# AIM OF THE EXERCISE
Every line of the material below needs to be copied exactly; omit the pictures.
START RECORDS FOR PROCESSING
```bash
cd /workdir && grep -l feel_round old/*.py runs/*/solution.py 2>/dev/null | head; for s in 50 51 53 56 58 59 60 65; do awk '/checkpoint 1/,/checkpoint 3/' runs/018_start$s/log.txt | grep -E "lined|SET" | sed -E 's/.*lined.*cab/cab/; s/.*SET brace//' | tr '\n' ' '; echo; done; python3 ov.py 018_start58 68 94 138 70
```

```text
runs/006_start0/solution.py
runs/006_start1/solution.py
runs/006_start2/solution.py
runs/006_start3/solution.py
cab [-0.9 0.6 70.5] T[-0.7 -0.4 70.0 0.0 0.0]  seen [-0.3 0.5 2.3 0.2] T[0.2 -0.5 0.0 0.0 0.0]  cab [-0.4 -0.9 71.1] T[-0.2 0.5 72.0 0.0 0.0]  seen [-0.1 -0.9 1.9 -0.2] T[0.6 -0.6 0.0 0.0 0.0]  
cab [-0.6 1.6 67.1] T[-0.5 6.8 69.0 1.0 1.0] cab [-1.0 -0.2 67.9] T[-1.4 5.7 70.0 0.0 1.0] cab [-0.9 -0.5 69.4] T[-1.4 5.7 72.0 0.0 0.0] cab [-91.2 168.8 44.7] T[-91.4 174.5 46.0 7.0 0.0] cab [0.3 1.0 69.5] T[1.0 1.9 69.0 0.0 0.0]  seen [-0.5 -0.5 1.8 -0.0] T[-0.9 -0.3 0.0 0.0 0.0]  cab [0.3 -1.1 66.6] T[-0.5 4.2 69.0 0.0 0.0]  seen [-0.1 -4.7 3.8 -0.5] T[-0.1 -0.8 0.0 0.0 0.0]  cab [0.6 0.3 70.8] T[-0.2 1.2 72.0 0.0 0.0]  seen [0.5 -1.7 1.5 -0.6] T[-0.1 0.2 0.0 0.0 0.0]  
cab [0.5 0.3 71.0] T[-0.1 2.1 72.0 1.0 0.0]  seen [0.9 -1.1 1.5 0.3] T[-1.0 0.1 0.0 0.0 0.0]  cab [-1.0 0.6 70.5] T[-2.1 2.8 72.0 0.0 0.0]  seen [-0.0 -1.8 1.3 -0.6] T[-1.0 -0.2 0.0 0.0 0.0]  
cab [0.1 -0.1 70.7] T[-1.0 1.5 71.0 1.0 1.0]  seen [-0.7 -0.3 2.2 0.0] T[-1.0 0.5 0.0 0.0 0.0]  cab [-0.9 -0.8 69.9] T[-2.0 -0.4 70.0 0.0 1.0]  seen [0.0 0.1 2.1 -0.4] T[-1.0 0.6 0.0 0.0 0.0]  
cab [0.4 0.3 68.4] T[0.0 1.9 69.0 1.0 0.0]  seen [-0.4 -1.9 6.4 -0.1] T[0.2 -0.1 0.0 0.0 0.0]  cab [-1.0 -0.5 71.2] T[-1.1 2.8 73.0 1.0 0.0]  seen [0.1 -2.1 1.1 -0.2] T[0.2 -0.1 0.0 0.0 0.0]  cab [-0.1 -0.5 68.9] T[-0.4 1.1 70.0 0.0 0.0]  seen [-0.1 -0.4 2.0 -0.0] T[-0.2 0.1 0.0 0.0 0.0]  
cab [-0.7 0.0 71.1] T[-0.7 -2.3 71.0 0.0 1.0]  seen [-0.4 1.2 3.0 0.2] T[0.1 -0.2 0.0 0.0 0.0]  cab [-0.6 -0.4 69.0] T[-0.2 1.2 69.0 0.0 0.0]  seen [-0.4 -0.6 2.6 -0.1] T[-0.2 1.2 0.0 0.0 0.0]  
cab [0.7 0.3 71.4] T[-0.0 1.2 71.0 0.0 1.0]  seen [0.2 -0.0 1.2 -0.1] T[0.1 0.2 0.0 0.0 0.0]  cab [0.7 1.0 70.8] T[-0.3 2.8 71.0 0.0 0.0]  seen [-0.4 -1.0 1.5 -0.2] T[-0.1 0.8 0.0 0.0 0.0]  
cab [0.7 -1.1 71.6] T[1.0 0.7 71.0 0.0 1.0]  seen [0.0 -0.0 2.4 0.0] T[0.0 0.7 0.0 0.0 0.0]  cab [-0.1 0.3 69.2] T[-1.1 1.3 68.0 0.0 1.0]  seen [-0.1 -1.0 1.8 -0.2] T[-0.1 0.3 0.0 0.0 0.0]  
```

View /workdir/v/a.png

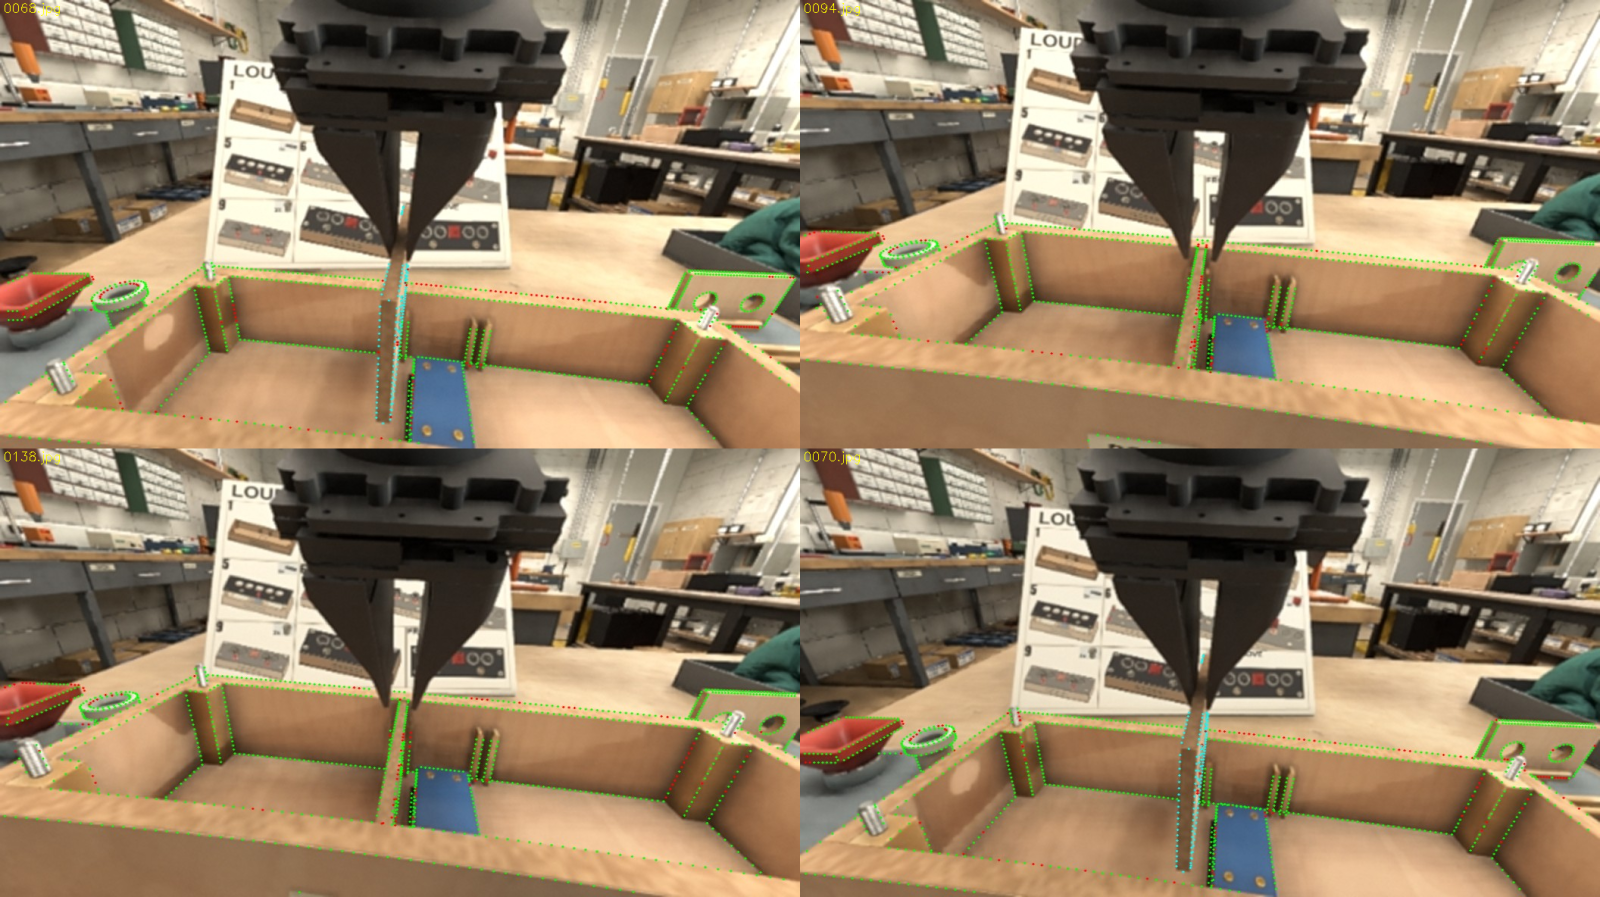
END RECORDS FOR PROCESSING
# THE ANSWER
```bash
cd /workdir && grep -l feel_round old/*.py runs/*/solution.py 2>/dev/null | head; for s in 50 51 53 56 58 59 60 65; do awk '/checkpoint 1/,/checkpoint 3/' runs/018_start$s/log.txt | grep -E "lined|SET" | sed -E 's/.*lined.*cab/cab/; s/.*SET brace//' | tr '\n' ' '; echo; done; python3 ov.py 018_start58 68 94 138 70
```

```text
runs/006_start0/solution.py
runs/006_start1/solution.py
runs/006_start2/solution.py
runs/006_start3/solution.py
cab [-0.9 0.6 70.5] T[-0.7 -0.4 70.0 0.0 0.0]  seen [-0.3 0.5 2.3 0.2] T[0.2 -0.5 0.0 0.0 0.0]  cab [-0.4 -0.9 71.1] T[-0.2 0.5 72.0 0.0 0.0]  seen [-0.1 -0.9 1.9 -0.2] T[0.6 -0.6 0.0 0.0 0.0]  
cab [-0.6 1.6 67.1] T[-0.5 6.8 69.0 1.0 1.0] cab [-1.0 -0.2 67.9] T[-1.4 5.7 70.0 0.0 1.0] cab [-0.9 -0.5 69.4] T[-1.4 5.7 72.0 0.0 0.0] cab [-91.2 168.8 44.7] T[-91.4 174.5 46.0 7.0 0.0] cab [0.3 1.0 69.5] T[1.0 1.9 69.0 0.0 0.0]  seen [-0.5 -0.5 1.8 -0.0] T[-0.9 -0.3 0.0 0.0 0.0]  cab [0.3 -1.1 66.6] T[-0.5 4.2 69.0 0.0 0.0]  seen [-0.1 -4.7 3.8 -0.5] T[-0.1 -0.8 0.0 0.0 0.0]  cab [0.6 0.3 70.8] T[-0.2 1.2 72.0 0.0 0.0]  seen [0.5 -1.7 1.5 -0.6] T[-0.1 0.2 0.0 0.0 0.0]  
cab [0.5 0.3 71.0] T[-0.1 2.1 72.0 1.0 0.0]  seen [0.9 -1.1 1.5 0.3] T[-1.0 0.1 0.0 0.0 0.0]  cab [-1.0 0.6 70.5] T[-2.1 2.8 72.0 0.0 0.0]  seen [-0.0 -1.8 1.3 -0.6] T[-1.0 -0.2 0.0 0.0 0.0]  
cab [0.1 -0.1 70.7] T[-1.0 1.5 71.0 1.0 1.0]  seen [-0.7 -0.3 2.2 0.0] T[-1.0 0.5 0.0 0.0 0.0]  cab [-0.9 -0.8 69.9] T[-2.0 -0.4 70.0 0.0 1.0]  seen [0.0 0.1 2.1 -0.4] T[-1.0 0.6 0.0 0.0 0.0]  
cab [0.4 0.3 68.4] T[0.0 1.9 69.0 1.0 0.0]  seen [-0.4 -1.9 6.4 -0.1] T[0.2 -0.1 0.0 0.0 0.0]  cab [-1.0 -0.5 71.2] T[-1.1 2.8 73.0 1.0 0.0]  seen [0.1 -2.1 1.1 -0.2] T[0.2 -0.1 0.0 0.0 0.0]  cab [-0.1 -0.5 68.9] T[-0.4 1.1 70.0 0.0 0.0]  seen [-0.1 -0.4 2.0 -0.0] T[-0.2 0.1 0.0 0.0 0.0]  
cab [-0.7 0.0 71.1] T[-0.7 -2.3 71.0 0.0 1.0]  seen [-0.4 1.2 3.0 0.2] T[0.1 -0.2 0.0 0.0 0.0]  cab [-0.6 -0.4 69.0] T[-0.2 1.2 69.0 0.0 0.0]  seen [-0.4 -0.6 2.6 -0.1] T[-0.2 1.2 0.0 0.0 0.0]  
cab [0.7 0.3 71.4] T[-0.0 1.2 71.0 0.0 1.0]  seen [0.2 -0.0 1.2 -0.1] T[0.1 0.2 0.0 0.0 0.0]  cab [0.7 1.0 70.8] T[-0.3 2.8 71.0 0.0 0.0]  seen [-0.4 -1.0 1.5 -0.2] T[-0.1 0.8 0.0 0.0 0.0]  
cab [0.7 -1.1 71.6] T[1.0 0.7 71.0 0.0 1.0]  seen [0.0 -0.0 2.4 0.0] T[0.0 0.7 0.0 0.0 0.0]  cab [-0.1 0.3 69.2] T[-1.1 1.3 68.0 0.0 1.0]  seen [-0.1 -1.0 1.8 -0.2] T[-0.1 0.3 0.0 0.0 0.0]  
```

View /workdir/v/a.png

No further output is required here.